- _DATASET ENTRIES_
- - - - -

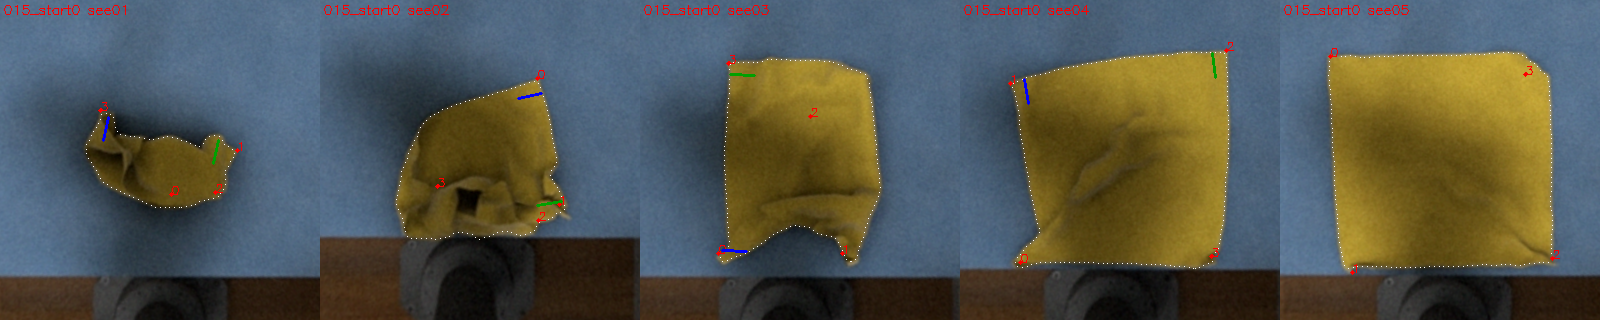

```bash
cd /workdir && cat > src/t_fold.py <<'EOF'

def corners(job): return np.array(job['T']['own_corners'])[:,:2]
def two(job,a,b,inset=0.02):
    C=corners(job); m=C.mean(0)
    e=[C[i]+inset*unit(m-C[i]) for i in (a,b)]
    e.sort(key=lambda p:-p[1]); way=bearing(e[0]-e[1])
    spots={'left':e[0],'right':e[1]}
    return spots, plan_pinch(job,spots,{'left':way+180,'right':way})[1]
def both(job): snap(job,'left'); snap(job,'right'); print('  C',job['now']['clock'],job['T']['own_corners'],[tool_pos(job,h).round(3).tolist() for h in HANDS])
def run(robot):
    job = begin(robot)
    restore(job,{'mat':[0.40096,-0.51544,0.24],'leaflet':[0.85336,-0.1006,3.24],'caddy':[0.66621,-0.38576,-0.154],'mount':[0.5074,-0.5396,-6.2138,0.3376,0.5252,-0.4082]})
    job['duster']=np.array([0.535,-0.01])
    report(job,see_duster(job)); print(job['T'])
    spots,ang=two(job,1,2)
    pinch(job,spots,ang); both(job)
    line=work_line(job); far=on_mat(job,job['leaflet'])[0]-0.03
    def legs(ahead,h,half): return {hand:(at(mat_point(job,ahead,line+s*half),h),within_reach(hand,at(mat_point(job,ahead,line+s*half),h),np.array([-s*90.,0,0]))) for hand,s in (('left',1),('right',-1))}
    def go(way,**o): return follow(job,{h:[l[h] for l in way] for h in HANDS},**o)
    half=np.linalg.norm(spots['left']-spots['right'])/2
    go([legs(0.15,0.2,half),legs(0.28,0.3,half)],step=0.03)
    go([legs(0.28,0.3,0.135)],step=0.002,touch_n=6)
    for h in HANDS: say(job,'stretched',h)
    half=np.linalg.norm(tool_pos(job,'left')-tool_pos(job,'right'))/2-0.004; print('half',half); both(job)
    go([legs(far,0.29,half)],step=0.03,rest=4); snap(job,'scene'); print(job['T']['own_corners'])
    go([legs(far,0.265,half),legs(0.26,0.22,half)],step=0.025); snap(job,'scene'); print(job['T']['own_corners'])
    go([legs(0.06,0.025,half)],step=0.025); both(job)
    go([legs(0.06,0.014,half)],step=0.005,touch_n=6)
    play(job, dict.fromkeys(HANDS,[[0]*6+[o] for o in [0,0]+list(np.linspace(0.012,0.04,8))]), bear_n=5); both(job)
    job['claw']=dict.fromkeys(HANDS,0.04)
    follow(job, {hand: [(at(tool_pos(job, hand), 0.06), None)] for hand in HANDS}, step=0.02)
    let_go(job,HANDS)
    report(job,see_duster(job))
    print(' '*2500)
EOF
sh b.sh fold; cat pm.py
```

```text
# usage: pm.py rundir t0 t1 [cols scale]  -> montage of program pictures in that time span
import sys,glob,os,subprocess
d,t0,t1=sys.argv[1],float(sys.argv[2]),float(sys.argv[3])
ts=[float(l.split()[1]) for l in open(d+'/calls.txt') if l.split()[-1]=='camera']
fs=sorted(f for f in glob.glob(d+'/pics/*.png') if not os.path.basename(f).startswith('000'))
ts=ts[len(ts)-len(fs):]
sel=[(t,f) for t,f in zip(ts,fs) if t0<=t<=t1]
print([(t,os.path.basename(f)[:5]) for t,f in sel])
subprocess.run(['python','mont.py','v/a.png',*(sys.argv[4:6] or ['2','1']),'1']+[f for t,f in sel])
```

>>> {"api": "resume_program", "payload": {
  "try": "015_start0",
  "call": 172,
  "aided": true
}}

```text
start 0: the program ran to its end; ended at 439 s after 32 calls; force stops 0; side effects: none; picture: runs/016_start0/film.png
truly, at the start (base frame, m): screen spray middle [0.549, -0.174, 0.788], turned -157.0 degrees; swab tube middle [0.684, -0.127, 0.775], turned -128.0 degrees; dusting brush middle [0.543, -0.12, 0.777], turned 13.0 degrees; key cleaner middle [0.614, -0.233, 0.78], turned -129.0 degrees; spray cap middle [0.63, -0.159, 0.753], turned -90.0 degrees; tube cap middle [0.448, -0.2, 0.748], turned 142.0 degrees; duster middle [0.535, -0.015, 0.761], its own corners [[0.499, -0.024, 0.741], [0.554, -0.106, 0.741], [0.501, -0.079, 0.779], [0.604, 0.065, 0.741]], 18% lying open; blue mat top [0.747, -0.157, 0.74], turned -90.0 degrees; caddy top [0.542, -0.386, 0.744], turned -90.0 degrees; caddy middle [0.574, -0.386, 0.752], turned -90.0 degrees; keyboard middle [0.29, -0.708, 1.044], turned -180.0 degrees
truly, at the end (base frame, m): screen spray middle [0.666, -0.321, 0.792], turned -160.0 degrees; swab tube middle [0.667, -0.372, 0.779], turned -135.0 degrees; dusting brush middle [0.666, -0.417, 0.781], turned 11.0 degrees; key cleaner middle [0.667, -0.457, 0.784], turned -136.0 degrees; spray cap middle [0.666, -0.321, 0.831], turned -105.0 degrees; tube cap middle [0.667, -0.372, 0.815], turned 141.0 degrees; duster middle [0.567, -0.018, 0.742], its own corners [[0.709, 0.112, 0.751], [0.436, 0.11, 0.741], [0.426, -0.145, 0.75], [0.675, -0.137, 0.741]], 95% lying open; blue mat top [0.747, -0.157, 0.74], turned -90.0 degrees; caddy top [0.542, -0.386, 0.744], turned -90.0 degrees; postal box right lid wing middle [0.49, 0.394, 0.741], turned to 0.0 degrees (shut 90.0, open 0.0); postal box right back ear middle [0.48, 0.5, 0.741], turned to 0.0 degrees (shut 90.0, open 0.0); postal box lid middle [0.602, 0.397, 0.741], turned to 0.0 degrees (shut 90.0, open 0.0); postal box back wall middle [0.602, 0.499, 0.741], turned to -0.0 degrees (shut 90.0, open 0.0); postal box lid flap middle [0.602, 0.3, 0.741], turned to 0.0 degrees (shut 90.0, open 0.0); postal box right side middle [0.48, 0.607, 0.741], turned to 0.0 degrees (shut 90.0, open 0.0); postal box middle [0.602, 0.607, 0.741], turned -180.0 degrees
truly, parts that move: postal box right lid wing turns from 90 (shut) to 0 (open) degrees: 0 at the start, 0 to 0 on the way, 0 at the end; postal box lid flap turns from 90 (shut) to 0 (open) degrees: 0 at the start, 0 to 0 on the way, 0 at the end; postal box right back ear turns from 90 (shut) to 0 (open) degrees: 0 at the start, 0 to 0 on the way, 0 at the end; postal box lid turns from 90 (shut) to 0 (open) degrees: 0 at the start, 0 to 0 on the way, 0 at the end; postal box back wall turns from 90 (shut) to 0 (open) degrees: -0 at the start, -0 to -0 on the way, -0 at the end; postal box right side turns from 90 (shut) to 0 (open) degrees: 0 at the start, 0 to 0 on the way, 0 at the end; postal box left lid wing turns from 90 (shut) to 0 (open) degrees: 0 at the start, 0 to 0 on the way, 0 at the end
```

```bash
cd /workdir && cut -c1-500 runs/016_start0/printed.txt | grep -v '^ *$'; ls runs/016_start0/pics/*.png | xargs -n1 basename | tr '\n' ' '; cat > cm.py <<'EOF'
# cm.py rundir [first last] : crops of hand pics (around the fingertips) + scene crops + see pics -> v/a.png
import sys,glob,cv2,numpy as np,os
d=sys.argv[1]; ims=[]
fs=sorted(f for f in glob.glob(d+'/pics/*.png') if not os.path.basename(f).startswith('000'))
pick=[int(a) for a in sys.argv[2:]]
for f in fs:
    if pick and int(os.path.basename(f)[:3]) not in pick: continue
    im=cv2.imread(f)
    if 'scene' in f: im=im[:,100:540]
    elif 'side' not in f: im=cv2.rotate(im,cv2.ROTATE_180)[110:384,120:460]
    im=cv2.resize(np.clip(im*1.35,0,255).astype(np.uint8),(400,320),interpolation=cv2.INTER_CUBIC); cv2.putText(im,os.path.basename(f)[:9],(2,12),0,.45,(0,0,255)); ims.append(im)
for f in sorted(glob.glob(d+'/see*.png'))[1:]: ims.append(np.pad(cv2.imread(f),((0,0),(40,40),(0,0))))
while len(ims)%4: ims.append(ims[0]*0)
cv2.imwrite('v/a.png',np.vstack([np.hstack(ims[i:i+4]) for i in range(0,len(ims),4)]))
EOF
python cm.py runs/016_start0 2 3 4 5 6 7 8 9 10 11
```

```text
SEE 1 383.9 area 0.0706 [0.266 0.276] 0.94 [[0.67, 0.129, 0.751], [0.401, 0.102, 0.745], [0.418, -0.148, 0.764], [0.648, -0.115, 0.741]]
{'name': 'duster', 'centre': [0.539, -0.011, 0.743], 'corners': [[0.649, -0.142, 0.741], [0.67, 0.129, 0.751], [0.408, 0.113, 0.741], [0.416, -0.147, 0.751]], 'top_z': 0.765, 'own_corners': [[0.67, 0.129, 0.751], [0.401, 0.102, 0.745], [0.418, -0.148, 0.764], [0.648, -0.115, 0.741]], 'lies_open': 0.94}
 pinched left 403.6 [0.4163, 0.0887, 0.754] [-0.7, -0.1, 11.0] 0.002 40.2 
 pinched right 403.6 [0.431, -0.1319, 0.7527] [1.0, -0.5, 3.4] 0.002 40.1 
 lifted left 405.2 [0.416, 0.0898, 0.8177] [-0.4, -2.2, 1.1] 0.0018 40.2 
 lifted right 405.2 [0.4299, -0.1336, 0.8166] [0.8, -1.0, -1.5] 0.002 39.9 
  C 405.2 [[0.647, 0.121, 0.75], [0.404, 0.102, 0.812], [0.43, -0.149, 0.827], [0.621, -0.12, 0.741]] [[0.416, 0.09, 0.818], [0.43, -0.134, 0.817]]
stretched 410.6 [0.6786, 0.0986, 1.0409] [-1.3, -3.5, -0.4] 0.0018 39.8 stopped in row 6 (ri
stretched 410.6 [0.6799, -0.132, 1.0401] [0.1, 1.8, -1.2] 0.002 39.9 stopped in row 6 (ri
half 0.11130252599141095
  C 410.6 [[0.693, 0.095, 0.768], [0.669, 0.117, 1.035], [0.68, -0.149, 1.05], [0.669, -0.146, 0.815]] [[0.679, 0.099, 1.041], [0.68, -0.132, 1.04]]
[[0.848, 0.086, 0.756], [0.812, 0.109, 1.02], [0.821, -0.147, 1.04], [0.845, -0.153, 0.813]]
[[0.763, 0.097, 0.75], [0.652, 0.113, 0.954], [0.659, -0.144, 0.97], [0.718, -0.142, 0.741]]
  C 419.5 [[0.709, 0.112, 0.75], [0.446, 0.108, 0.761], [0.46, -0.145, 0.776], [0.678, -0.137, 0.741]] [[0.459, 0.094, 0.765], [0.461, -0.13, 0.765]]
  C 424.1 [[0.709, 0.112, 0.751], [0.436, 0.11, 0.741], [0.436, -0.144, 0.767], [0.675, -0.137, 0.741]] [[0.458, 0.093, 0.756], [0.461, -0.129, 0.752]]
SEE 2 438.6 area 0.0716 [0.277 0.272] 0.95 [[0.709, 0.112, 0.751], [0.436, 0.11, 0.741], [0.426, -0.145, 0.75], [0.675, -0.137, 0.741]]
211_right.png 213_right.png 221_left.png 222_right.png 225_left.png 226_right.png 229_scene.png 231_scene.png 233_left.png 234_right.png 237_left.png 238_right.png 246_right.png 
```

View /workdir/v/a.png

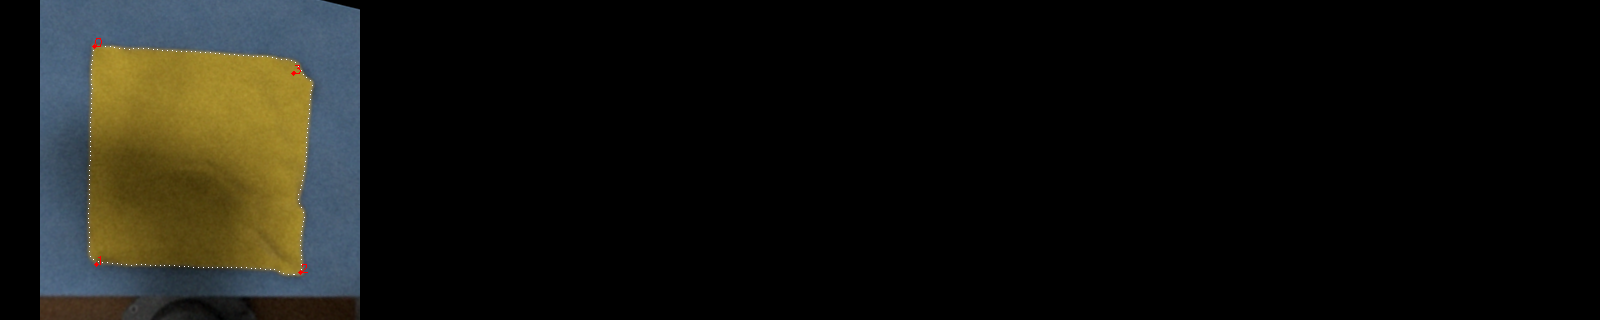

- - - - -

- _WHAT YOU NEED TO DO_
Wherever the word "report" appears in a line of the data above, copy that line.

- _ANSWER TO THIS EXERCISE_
    report(job,see_duster(job)); print(job['T'])
    report(job,see_duster(job))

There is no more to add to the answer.